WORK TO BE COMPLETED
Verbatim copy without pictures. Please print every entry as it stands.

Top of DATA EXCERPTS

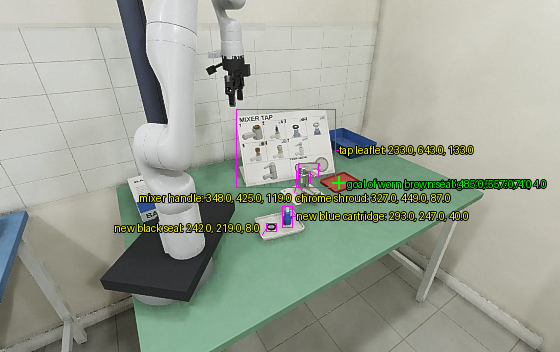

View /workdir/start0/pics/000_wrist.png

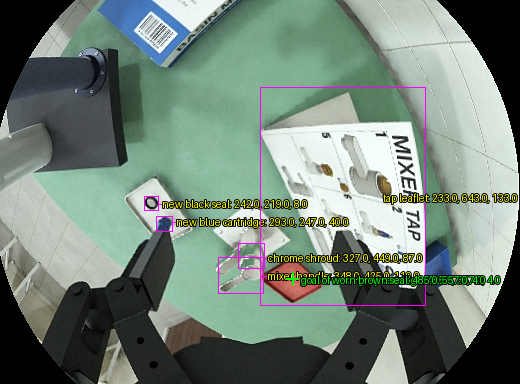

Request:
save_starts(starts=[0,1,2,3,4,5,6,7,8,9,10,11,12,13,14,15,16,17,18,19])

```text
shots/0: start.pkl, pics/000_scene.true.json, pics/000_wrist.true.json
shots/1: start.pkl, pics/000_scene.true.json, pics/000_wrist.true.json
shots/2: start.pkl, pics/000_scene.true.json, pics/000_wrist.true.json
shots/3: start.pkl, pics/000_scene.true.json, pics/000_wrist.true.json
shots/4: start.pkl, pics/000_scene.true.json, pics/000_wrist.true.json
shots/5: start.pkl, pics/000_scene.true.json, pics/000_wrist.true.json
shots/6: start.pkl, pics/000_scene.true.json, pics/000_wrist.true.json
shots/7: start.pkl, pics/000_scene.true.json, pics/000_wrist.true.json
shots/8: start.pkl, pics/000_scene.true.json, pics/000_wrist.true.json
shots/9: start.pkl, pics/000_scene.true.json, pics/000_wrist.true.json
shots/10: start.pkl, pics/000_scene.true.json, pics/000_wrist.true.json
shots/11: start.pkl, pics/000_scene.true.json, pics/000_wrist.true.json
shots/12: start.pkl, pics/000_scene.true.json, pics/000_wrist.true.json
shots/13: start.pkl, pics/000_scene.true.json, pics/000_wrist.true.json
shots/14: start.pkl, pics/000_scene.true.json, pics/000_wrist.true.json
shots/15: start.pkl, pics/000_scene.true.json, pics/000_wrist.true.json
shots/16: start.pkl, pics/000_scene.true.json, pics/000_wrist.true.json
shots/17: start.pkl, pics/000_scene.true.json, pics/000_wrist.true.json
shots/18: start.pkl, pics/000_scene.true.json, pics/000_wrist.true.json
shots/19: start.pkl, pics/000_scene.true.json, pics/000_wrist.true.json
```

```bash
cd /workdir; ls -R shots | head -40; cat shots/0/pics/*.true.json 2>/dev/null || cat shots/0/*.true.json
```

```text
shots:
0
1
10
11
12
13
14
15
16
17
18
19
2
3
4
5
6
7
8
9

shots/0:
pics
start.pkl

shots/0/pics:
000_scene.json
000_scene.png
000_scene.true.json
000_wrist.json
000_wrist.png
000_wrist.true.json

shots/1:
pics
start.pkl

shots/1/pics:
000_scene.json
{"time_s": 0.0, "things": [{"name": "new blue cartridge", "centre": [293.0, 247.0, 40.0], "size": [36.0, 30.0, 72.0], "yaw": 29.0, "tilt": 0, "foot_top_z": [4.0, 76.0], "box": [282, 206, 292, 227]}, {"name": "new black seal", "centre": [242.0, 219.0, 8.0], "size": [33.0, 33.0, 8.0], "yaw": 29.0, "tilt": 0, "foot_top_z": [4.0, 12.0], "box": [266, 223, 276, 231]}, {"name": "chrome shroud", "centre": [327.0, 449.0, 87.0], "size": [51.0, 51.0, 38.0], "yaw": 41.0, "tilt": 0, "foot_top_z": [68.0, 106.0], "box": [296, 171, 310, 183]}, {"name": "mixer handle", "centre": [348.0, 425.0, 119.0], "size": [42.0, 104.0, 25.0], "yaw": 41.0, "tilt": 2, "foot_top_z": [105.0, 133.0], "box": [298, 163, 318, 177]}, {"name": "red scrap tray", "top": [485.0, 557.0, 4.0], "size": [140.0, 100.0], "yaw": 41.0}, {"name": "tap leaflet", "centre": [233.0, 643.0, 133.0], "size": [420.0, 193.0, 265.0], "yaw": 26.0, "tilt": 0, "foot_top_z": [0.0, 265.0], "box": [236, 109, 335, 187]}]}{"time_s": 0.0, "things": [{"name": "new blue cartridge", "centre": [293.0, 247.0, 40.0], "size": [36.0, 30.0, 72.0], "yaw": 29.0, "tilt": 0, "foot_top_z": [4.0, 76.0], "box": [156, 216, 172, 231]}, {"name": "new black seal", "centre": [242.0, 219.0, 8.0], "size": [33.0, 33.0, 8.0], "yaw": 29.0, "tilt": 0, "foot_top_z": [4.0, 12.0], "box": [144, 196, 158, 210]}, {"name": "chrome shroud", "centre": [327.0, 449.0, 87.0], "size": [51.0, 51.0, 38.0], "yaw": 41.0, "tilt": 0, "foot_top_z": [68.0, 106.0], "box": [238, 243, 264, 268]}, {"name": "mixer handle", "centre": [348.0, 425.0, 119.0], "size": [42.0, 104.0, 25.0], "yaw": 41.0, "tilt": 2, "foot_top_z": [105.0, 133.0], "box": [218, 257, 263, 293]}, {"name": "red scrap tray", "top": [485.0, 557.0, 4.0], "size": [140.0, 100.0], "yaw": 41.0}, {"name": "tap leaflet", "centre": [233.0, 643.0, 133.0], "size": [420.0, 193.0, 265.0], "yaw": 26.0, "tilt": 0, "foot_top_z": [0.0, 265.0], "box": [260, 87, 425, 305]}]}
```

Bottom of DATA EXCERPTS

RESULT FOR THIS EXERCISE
View /workdir/start0/pics/000_wrist.png


Request:
save_starts(starts=[0,1,2,3,4,5,6,7,8,9,10,11,12,13,14,15,16,17,18,19])

```text
shots/0: start.pkl, pics/000_scene.true.json, pics/000_wrist.true.json
shots/1: start.pkl, pics/000_scene.true.json, pics/000_wrist.true.json
shots/2: start.pkl, pics/000_scene.true.json, pics/000_wrist.true.json
shots/3: start.pkl, pics/000_scene.true.json, pics/000_wrist.true.json
shots/4: start.pkl, pics/000_scene.true.json, pics/000_wrist.true.json
shots/5: start.pkl, pics/000_scene.true.json, pics/000_wrist.true.json
shots/6: start.pkl, pics/000_scene.true.json, pics/000_wrist.true.json
shots/7: start.pkl, pics/000_scene.true.json, pics/000_wrist.true.json
shots/8: start.pkl, pics/000_scene.true.json, pics/000_wrist.true.json
shots/9: start.pkl, pics/000_scene.true.json, pics/000_wrist.true.json
shots/10: start.pkl, pics/000_scene.true.json, pics/000_wrist.true.json
shots/11: start.pkl, pics/000_scene.true.json, pics/000_wrist.true.json
shots/12: start.pkl, pics/000_scene.true.json, pics/000_wrist.true.json
shots/13: start.pkl, pics/000_scene.true.json, pics/000_wrist.true.json
shots/14: start.pkl, pics/000_scene.true.json, pics/000_wrist.true.json
shots/15: start.pkl, pics/000_scene.true.json, pics/000_wrist.true.json
shots/16: start.pkl, pics/000_scene.true.json, pics/000_wrist.true.json
shots/17: start.pkl, pics/000_scene.true.json, pics/000_wrist.true.json
shots/18: start.pkl, pics/000_scene.true.json, pics/000_wrist.true.json
shots/19: start.pkl, pics/000_scene.true.json, pics/000_wrist.true.json
```

```bash
cd /workdir; ls -R shots | head -40; cat shots/0/pics/*.true.json 2>/dev/null || cat shots/0/*.true.json
```

```text
shots:
0
1
10
11
12
13
14
15
16
17
18
19
2
3
4
5
6
7
8
9

shots/0:
pics
start.pkl

shots/0/pics:
000_scene.json
000_scene.png
000_scene.true.json
000_wrist.json
000_wrist.png
000_wrist.true.json

shots/1:
pics
start.pkl

shots/1/pics:
000_scene.json
{"time_s": 0.0, "things": [{"name": "new blue cartridge", "centre": [293.0, 247.0, 40.0], "size": [36.0, 30.0, 72.0], "yaw": 29.0, "tilt": 0, "foot_top_z": [4.0, 76.0], "box": [282, 206, 292, 227]}, {"name": "new black seal", "centre": [242.0, 219.0, 8.0], "size": [33.0, 33.0, 8.0], "yaw": 29.0, "tilt": 0, "foot_top_z": [4.0, 12.0], "box": [266, 223, 276, 231]}, {"name": "chrome shroud", "centre": [327.0, 449.0, 87.0], "size": [51.0, 51.0, 38.0], "yaw": 41.0, "tilt": 0, "foot_top_z": [68.0, 106.0], "box": [296, 171, 310, 183]}, {"name": "mixer handle", "centre": [348.0, 425.0, 119.0], "size": [42.0, 104.0, 25.0], "yaw": 41.0, "tilt": 2, "foot_top_z": [105.0, 133.0], "box": [298, 163, 318, 177]}, {"name": "red scrap tray", "top": [485.0, 557.0, 4.0], "size": [140.0, 100.0], "yaw": 41.0}, {"name": "tap leaflet", "centre": [233.0, 643.0, 133.0], "size": [420.0, 193.0, 265.0], "yaw": 26.0, "tilt": 0, "foot_top_z": [0.0, 265.0], "box": [236, 109, 335, 187]}]}{"time_s": 0.0, "things": [{"name": "new blue cartridge", "centre": [293.0, 247.0, 40.0], "size": [36.0, 30.0, 72.0], "yaw": 29.0, "tilt": 0, "foot_top_z": [4.0, 76.0], "box": [156, 216, 172, 231]}, {"name": "new black seal", "centre": [242.0, 219.0, 8.0], "size": [33.0, 33.0, 8.0], "yaw": 29.0, "tilt": 0, "foot_top_z": [4.0, 12.0], "box": [144, 196, 158, 210]}, {"name": "chrome shroud", "centre": [327.0, 449.0, 87.0], "size": [51.0, 51.0, 38.0], "yaw": 41.0, "tilt": 0, "foot_top_z": [68.0, 106.0], "box": [238, 243, 264, 268]}, {"name": "mixer handle", "centre": [348.0, 425.0, 119.0], "size": [42.0, 104.0, 25.0], "yaw": 41.0, "tilt": 2, "foot_top_z": [105.0, 133.0], "box": [218, 257, 263, 293]}, {"name": "red scrap tray", "top": [485.0, 557.0, 4.0], "size": [140.0, 100.0], "yaw": 41.0}, {"name": "tap leaflet", "centre": [233.0, 643.0, 133.0], "size": [420.0, 193.0, 265.0], "yaw": 26.0, "tilt": 0, "foot_top_z": [0.0, 265.0], "box": [260, 87, 425, 305]}]}
```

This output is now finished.